Disconnected Infrastructures

Violence against women in public space is linked to disconnects between infrastructures.  We studied women’s safety and fear in two cities in Kerala, India
Download presentation of lighting analysis preliminary findings.

Configuring Light Disconnected Infrastructures Trivandrum Kerala IndiaSupported by a British Academy research grant (September 2017-April 2019), Configuring Light joined with Ayona Datta (Geography, King’s College London) and Rakhi Tripathi (Fore School, Delhi), to explore how disconnected infrastructures contributed to women’s insecurity and experience of insecurity in public spaces. We worked in two cities (Trivandrum and Kerala), with intensive fieldwork in two low-income settlements.

CL contributed two work packages:

  • detailed lighting analyses of both settlements and of one inner-city district in each city. Continuing our work in Cartagena, Colombia (Smart Night-time Design), this is one of the few extensive studies of lighting in low-income districts in the global south.

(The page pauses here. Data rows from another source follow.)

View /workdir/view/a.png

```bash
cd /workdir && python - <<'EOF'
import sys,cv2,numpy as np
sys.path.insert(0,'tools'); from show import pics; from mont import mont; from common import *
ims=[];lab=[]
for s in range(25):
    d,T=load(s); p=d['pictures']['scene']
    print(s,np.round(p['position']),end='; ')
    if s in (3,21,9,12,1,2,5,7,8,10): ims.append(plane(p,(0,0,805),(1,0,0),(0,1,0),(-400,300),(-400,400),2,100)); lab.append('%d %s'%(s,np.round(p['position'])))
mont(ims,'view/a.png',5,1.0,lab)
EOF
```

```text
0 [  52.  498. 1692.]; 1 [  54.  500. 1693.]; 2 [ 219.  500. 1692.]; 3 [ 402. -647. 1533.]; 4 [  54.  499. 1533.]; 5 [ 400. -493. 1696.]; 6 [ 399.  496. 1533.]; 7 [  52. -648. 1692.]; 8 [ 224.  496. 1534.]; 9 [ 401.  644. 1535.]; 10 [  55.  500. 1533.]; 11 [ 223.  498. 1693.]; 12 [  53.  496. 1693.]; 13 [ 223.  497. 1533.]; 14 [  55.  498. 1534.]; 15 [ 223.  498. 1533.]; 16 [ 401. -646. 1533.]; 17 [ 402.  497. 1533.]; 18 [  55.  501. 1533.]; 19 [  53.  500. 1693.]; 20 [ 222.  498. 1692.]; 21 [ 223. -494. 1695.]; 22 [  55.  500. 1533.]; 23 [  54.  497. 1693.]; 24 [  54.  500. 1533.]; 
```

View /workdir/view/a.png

Because the project involved in-depth fieldwork in both sites, we were also able to connect lighting and safety to deeper understandings of women’s lives and experiences than is possible in a spatial analysis.
  • an ethnography of a software NGO, Safetipin, that produces a system for carrying out ‘safety audits’: in city-scale mapping exercises, they survey several infrastructure parameters that they feel are related to women’s feelings of safety in public space. By studying their approach, we were able to do some fundamental thinking about the relation between lighting, women’s security and other infrastructures that make up public space.

The award was made under the British Academy Cities & Infrastructure research funding programme, part of its Global Challenges Research Fund. Details of the programme and other awardees can be found here.( https://www.britac.ac.uk/news/british-academy-announces-cities-infrastructure-programme-awards)

Visit the project website.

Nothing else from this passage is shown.